It was established that doxorubicin-induced ROS over production occurs inside mitochondria and is mediated by the mitochondrial NADPH oxidase activity⁴⁷. Previously we compared the effect of free DOX, before and after encapsulation in polymer gold complex^{28 30}. Following this methodology³⁰, DOX was chelated to gold salt previous deprotonation of C24 before interaction to polymers chains. In this steric conformation, DOX chelated to gold complex do not bind Fe³⁺/Fe²⁺ and so do not promote ROS production responsible of cardiotoxicity. Previously, we evaluated the biological effect of the NFL-TBS 60-43 peptide on glioblastoma and pancreatic cell mitochondria48. Others authors indicated that NFL can interact directly with mitochondria, such as vimentin, to regulate mitochondrial motility interacting with a N-terminal domain of vimentin⁴⁹. Based on previously studies, we have demonstrated the exceptional activity of a combined formulation composed by NFL-TBS.40-63 peptide under biotinylated form and doxorubicin into gold complex nanoparticles (DOX IN-NFL@AuNPs) to PDAC.
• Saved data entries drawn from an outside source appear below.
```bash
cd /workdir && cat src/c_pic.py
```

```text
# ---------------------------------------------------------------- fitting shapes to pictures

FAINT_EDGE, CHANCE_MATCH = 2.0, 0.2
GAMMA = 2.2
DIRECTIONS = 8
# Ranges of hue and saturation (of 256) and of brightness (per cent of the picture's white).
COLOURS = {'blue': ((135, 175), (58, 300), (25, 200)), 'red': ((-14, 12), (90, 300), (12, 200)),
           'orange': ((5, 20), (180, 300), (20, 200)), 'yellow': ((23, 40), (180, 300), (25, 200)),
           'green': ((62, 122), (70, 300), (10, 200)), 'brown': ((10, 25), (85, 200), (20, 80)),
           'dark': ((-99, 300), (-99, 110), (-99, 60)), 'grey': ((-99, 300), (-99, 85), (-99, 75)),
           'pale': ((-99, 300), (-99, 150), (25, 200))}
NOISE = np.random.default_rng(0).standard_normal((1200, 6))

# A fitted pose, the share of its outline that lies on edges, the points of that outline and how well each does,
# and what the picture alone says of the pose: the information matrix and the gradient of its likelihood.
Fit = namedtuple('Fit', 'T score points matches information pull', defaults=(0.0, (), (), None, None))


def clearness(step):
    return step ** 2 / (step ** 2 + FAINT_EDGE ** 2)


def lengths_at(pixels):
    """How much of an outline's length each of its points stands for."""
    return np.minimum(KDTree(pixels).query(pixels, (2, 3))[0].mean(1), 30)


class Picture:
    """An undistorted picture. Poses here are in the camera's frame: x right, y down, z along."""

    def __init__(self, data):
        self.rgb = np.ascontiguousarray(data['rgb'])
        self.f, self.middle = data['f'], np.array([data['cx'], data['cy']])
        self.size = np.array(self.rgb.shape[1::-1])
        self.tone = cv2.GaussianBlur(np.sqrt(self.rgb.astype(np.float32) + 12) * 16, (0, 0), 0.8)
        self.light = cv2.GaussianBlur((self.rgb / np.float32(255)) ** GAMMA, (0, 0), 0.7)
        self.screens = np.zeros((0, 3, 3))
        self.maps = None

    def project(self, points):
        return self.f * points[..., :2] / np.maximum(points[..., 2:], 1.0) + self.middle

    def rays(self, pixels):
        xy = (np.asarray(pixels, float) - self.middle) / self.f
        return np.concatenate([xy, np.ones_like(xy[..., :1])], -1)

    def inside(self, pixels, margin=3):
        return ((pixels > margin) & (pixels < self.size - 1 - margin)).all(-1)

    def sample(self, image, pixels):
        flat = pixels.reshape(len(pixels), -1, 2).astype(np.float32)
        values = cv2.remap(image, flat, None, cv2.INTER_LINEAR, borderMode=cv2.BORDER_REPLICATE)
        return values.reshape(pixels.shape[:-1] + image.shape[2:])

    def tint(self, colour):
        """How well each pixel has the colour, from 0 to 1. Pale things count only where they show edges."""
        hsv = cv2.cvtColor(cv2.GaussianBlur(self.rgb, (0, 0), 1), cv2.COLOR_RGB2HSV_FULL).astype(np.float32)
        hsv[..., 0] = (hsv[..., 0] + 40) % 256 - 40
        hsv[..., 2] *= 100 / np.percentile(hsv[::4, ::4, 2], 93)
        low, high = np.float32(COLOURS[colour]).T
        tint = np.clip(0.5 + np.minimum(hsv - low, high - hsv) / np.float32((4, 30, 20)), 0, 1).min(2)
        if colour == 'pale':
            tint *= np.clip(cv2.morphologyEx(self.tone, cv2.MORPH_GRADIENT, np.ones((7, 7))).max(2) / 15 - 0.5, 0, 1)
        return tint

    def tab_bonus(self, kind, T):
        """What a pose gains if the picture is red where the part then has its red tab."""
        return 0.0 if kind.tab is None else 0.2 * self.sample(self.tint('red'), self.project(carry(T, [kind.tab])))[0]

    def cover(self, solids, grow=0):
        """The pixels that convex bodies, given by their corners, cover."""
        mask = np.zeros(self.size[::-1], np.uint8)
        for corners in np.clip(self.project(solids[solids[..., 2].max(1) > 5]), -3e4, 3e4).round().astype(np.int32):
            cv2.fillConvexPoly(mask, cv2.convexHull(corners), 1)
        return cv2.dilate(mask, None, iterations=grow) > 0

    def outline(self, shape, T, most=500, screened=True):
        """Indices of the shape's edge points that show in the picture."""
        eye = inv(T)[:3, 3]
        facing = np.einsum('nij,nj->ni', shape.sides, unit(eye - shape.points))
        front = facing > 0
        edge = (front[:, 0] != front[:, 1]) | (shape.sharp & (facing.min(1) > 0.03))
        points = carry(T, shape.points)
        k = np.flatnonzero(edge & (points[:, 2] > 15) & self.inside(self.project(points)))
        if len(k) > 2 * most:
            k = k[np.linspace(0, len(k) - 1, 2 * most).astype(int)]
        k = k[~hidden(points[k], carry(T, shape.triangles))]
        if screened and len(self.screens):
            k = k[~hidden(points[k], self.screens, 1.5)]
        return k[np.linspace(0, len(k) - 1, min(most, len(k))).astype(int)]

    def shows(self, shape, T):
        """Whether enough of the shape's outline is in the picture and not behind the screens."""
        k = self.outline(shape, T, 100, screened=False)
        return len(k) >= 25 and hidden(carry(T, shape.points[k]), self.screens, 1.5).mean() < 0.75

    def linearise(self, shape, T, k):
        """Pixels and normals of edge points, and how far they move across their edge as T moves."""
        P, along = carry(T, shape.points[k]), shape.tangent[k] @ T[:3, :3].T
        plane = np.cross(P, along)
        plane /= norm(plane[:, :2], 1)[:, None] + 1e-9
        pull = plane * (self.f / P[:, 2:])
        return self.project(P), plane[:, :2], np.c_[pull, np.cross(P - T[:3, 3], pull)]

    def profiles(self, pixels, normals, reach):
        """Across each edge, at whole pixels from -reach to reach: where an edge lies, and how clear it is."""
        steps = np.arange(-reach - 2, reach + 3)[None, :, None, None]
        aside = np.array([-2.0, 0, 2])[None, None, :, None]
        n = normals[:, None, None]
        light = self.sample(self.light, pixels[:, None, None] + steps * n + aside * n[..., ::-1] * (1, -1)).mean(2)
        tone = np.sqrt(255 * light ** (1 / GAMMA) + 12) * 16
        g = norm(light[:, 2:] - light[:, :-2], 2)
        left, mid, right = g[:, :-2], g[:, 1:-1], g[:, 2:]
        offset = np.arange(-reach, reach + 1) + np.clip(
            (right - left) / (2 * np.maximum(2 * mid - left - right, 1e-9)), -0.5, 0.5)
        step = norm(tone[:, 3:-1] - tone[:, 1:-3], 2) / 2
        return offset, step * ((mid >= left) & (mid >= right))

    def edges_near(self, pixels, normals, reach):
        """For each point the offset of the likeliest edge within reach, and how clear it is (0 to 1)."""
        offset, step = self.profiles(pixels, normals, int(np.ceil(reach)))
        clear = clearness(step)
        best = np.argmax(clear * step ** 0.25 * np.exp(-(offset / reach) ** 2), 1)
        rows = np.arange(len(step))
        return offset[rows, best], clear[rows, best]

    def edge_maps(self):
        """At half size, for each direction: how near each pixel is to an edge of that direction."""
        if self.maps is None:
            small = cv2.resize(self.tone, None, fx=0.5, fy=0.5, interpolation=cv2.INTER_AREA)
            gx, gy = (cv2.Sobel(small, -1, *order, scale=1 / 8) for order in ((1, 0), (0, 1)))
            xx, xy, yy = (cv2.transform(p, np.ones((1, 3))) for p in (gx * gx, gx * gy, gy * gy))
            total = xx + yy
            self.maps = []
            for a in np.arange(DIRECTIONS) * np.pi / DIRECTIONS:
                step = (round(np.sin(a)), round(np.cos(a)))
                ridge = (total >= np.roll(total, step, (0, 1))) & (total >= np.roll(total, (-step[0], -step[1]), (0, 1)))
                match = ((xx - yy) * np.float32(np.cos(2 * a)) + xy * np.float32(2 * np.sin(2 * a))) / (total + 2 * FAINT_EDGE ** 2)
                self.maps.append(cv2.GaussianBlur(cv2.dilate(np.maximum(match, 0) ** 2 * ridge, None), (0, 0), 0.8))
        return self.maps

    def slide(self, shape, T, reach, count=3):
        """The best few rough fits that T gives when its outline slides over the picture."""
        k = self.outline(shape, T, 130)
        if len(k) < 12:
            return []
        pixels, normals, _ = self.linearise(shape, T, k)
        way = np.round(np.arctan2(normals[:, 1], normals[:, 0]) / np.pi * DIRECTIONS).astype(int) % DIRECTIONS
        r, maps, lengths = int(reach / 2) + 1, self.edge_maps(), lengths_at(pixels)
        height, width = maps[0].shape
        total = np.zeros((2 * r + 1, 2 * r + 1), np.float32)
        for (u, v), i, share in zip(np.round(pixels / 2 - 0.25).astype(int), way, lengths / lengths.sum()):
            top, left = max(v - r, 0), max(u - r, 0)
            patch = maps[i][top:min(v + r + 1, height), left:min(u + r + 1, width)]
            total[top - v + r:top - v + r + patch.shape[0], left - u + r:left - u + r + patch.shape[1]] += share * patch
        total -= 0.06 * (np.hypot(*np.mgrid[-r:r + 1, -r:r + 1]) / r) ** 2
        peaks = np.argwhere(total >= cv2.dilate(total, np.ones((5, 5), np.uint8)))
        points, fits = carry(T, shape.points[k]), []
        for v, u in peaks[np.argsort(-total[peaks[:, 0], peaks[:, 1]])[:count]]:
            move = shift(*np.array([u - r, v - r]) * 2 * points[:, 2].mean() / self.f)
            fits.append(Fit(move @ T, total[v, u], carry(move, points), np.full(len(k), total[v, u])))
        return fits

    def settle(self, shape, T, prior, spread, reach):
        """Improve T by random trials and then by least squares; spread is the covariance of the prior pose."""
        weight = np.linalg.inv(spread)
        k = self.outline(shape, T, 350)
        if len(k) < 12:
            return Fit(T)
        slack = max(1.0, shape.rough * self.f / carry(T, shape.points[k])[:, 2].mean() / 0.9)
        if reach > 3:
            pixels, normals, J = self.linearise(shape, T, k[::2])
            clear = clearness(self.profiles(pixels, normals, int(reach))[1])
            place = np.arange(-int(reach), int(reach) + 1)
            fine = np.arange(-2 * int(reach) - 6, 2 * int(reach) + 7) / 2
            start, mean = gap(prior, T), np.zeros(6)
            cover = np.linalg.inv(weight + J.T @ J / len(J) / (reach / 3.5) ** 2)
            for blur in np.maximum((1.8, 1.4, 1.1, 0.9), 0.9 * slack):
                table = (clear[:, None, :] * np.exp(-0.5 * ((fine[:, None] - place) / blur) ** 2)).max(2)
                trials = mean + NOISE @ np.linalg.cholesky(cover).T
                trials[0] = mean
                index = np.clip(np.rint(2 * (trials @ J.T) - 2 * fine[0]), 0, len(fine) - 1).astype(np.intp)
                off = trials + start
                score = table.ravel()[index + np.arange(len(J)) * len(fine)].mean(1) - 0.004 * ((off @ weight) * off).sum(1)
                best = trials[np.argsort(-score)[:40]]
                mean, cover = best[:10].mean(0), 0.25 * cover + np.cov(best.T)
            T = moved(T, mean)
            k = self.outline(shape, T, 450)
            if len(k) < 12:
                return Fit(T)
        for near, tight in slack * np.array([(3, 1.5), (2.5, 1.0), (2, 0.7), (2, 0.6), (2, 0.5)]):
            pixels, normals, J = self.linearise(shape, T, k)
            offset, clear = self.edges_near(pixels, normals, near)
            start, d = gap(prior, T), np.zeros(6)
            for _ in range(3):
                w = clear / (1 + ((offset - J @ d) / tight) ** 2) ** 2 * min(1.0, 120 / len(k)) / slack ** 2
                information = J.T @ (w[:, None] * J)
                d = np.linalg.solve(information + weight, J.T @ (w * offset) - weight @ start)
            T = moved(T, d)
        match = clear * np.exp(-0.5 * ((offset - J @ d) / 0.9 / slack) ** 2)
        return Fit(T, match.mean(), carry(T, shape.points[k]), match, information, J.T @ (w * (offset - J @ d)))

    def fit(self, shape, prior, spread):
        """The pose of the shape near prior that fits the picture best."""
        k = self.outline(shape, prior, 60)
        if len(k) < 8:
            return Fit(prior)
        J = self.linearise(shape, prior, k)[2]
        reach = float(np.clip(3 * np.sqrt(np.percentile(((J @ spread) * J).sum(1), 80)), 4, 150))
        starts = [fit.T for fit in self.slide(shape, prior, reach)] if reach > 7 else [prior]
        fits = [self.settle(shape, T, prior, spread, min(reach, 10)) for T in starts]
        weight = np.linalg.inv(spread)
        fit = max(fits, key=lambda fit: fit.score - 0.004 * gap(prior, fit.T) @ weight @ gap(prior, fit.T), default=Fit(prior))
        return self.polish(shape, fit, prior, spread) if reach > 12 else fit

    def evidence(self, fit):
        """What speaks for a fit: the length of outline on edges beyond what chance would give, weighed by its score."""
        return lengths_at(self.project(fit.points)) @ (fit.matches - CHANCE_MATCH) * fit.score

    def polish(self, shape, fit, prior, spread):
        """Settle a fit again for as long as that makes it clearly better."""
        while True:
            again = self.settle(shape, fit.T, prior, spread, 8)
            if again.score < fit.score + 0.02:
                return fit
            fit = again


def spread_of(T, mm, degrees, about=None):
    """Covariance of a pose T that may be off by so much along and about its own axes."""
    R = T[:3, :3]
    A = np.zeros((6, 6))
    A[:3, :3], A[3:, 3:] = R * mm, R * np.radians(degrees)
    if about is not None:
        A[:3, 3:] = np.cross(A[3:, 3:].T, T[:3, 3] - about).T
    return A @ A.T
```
Our studies showed that ROS can oxidatively damage tumor cells and improve tumor cell apoptosis. The experimental results are shown in Figure 3, compared with the model group, the C1-A and C1-B groups could significantly increase the ROS content in the tumor cells of mice with pancreatic cancer (p < 0.0001). C1-A group (DOX IN-NFL@AuNPs diluted 4 times) have a better effect compared to C1-B group (DOX IN-NFL@AuNPs diluted 2 times) and C3-A/C3-B groups corresponding to BIOT-NFL at specific concentrations.

 Figure 2 

A) Effect of DOX IN-NFL@AuNPs on the body weight of pancreatic cancer in mice. Body weight was shown as Mean ± SD by Two-way ANOVA. Model group compared with DOX IN-NFL@AuNPs group, *p<0.05 and **p<0.05. B) DOX IN-NFL@AuNPs on the tumor volume of pancreatic cancer in mice. Tumor volume (mm3). C) Representation of tumor volume sizes of tumor-bearing nude mice in each group.

 Figure 3 

Statistical analysis of DOX IN-NFL@AuNPs (C1-A-C1-B groups) and model groups as reference (Model, DOX, C2; C3-A; C3-B) on the ROS content of PANC-1 cancer cell after i.v. onto mice. Data was shown as Mean ± SD. Data was analyzed by One-way ANOVA, *p<0.05, **p<0.01 and ***p<0.001.

We also estimate that C2 group (DOX IN PEG AuNPs) and DOX group (free DOX) both impacts the ROS content in pancreatic cancer cells with similar results. Accordingly of these findings, we can conclude that the combination of DOX and BIOT-NFL at specific doses, confers a better steric and chemical configuration of the complex that improves ROS content in pancreatic cancer cells.

Blood screening

The number of cells in the whole blood of nude mice was detected using a hemocytometer.

Hematology screening is a relevant analysis to check a good response after chemotherapy treatment in oncology field, and the state of inflammation⁵⁰. As proved previously, several parameters connected to red blood are altered by anthracycline drugs as doxorubicin and other metabolites with consequent alteration of membrane structure and biochemical process of metabolism⁵¹. Contrarily to chemotherapeutic drugs (i.e. doxorubicin), we demonstrated in previous study that NFL- TBS 60-53 under gold nanoformulation (BIOT-NFL-PEG-AuNPs)²⁷ improve the number of WBC, NE and LY (p<0.01), and significantly reduce the content of MCV and MCH (p < 0.01), with an outstanding effect on platelets production²⁷. Herein, we discovered that a dual combination of DOX and NFL-TBS 60-53 (BIOT-NFL) into gold formulation did not affect the number of blood cells compared to the model group.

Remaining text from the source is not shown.